Иногда мне кажется: почти всё детство своё я проспал. Чтобы меньше видеть.
Да и в ту ночь мартовскую спал себе, спал, но вот звук какой-то непривычный вынул меня мягко из сна.
Место моё было – на печи, на грубе, в её тёплой пазухе. Я легонько приоткрыл занавеску, потому что звук шёл снизу, из хаты. Посредине комнаты, кажется, прямо на полу, горел фитилёк. Вокруг него выступал из мглы круг каких-то тёмно-серых неуклюжих существ. Они молча, сосредоточенно лузгали семечки. Они были все в платках, шерстяных или суконных, в зимних одёжках, телогрейках или овчинных шубёнках. И сидели почти ровным кругом, глядя на фитилёк. Кто на табуретке сидел, кто на лавке, а кто, может, и прямо на глиняном полу. Поначалу я почти оторопел от вида этих существ. Но когда пригляделся, то различил среди них бабушку Дашу, маму, и тётю Лизу. И успокоился. Щёлкание семечек соняшника – кто же этого не видел? Разве я и сам никогда не жевал гогушки? Странно было то, что они собрались для этого занятия таким большим кругом, да ещё посреди ночи, и лузгали молча, лишь иногда кто-то вздыхал.

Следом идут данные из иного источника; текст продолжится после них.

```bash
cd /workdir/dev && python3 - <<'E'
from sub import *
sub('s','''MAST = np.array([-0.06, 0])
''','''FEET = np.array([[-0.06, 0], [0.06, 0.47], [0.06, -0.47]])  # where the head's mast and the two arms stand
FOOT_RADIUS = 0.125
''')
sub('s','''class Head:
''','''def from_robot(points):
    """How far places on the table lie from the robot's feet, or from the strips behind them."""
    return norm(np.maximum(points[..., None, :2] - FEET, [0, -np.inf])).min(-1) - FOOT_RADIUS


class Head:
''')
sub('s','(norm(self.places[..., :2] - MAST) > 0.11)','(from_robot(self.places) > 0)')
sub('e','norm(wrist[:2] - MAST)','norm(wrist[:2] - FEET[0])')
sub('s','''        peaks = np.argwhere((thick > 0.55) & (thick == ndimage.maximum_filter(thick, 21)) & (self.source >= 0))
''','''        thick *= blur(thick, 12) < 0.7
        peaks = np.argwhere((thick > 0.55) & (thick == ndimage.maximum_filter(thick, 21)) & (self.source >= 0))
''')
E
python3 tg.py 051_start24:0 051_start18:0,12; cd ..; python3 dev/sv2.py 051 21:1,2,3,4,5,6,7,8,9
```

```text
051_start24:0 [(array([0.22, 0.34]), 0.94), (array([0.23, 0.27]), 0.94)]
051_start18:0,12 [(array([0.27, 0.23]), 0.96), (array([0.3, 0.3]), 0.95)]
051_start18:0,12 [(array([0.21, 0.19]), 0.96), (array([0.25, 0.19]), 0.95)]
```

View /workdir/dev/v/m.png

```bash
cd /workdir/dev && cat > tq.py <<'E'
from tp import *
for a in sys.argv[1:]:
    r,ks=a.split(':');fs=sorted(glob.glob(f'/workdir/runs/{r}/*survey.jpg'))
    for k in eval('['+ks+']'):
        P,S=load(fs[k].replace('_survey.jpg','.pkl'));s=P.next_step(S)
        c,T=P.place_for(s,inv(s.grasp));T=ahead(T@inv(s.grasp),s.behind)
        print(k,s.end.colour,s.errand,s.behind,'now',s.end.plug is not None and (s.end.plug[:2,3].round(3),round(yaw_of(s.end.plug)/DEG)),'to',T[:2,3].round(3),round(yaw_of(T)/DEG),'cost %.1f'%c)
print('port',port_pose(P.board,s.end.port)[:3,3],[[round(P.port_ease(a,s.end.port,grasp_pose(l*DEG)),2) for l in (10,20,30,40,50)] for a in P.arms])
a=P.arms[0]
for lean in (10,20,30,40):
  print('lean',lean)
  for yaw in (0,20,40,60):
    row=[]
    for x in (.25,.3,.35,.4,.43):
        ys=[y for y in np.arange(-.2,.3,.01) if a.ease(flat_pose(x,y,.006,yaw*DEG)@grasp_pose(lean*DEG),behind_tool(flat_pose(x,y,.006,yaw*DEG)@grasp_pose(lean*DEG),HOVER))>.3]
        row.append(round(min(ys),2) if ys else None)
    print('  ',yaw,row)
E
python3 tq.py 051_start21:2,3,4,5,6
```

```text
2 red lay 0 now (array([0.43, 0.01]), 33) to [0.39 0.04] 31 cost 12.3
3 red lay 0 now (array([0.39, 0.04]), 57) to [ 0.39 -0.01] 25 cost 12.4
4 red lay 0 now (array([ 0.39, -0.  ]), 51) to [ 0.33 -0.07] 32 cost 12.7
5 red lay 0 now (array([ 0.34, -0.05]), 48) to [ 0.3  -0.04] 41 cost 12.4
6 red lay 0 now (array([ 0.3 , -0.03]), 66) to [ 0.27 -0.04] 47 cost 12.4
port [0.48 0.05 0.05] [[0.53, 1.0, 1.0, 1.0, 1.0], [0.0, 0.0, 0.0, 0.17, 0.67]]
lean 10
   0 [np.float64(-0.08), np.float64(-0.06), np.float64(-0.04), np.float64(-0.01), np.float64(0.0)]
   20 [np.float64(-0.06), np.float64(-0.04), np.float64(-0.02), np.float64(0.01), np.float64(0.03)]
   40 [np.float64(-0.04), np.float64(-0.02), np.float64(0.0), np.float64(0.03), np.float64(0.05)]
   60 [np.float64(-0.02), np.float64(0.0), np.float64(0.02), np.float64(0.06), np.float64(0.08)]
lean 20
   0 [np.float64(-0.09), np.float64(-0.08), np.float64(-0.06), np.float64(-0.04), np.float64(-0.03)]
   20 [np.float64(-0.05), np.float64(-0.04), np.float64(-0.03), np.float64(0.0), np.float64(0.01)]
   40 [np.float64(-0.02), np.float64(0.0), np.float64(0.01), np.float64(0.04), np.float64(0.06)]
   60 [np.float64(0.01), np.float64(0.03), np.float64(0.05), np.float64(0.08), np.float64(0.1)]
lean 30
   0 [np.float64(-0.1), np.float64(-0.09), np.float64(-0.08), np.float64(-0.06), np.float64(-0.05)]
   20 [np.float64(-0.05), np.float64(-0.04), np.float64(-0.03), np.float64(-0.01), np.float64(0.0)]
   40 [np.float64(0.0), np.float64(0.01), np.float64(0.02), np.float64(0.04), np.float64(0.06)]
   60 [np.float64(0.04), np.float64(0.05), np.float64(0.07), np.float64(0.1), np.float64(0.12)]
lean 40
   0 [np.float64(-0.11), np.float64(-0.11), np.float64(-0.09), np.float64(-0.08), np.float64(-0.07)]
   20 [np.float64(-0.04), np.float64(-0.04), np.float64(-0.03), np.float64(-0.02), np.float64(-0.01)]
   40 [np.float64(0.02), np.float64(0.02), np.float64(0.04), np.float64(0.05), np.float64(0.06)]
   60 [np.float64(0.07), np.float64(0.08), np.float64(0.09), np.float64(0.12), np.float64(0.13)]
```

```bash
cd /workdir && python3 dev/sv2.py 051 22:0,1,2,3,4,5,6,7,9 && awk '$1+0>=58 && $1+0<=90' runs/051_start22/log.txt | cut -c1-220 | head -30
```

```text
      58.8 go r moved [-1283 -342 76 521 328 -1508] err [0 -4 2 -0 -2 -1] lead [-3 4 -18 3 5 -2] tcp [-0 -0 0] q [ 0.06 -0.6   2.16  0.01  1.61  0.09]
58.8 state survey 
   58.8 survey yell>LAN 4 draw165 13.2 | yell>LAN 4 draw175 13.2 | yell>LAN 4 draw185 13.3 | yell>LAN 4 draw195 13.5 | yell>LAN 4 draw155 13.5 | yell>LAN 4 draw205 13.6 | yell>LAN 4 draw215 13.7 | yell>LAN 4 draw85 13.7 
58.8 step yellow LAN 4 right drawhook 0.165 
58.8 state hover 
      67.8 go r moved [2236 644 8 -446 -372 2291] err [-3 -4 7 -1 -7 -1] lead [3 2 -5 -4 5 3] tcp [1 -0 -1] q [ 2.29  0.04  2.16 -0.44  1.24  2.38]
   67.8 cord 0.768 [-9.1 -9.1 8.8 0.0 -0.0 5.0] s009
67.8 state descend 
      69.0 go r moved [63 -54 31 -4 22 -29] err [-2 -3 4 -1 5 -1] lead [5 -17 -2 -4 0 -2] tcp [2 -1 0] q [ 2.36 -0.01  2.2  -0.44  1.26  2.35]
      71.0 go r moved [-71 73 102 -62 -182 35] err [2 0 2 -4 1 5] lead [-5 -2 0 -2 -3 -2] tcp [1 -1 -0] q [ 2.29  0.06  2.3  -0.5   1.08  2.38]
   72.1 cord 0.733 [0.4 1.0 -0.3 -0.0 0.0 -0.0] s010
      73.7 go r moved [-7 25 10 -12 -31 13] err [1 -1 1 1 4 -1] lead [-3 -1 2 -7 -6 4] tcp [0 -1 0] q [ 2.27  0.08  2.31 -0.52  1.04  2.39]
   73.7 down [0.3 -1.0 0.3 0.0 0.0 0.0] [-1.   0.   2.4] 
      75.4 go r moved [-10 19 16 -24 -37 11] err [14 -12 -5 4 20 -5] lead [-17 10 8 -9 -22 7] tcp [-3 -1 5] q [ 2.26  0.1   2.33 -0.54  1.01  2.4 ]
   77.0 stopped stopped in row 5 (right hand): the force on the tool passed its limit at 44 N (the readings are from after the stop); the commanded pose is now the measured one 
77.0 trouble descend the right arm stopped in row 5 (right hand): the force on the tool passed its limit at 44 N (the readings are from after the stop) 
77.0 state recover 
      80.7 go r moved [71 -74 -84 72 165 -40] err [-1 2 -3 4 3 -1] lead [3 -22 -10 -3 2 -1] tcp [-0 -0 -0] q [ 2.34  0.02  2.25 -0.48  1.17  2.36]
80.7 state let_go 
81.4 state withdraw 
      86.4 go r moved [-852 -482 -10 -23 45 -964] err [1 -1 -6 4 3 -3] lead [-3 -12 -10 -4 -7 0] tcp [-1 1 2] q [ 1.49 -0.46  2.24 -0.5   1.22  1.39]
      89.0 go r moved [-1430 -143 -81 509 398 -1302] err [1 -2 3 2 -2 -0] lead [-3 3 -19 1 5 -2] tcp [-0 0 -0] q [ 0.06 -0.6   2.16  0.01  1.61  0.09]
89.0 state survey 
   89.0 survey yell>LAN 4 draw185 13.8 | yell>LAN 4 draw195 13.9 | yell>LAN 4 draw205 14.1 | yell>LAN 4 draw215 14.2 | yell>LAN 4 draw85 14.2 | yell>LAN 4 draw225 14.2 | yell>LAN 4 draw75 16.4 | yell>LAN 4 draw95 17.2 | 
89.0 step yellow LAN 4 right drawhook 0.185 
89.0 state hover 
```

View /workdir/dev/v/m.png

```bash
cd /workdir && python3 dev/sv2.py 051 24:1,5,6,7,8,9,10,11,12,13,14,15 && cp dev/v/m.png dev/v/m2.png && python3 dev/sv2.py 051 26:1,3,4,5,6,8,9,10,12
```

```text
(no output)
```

Наши сельские женщины, когда щёлкают семечки, не сплевывают шелуху на пол, а всякий раз кончиком языка пододвигают порожнюю кожуру на край нижней губы, и там это шелуминня, смоченное слюной, собирается, нарастает целой бородой и потом само отваливается на подол или на пол. Меня очень дивил вид такой раз от разу вырастающей чёрно-серой бороды, и я сам, жуя семечки, с недавних пор старался, чтобы и у меня выросла борода подлинней, но это не очень получалось.
Но почему всё же они собрались в самую темень? И почему молчат, отчего вздыхают?
Наверное, сама бабушка, пока с вечера топилась печь, нажарила целую сковороду семечек, и пришла старшая из её дочерей тётя Лиза, пришли соседки, вышла из своей комнатки мама – средняя дочь. Не могу различить, вышла ли младшая из сестёр, тётя Галя. Нет, не вижу её. Она – медсестра и жевание семечек, как я заметил, презирает. К тому же, она только недавно вернулась из немецкого плена.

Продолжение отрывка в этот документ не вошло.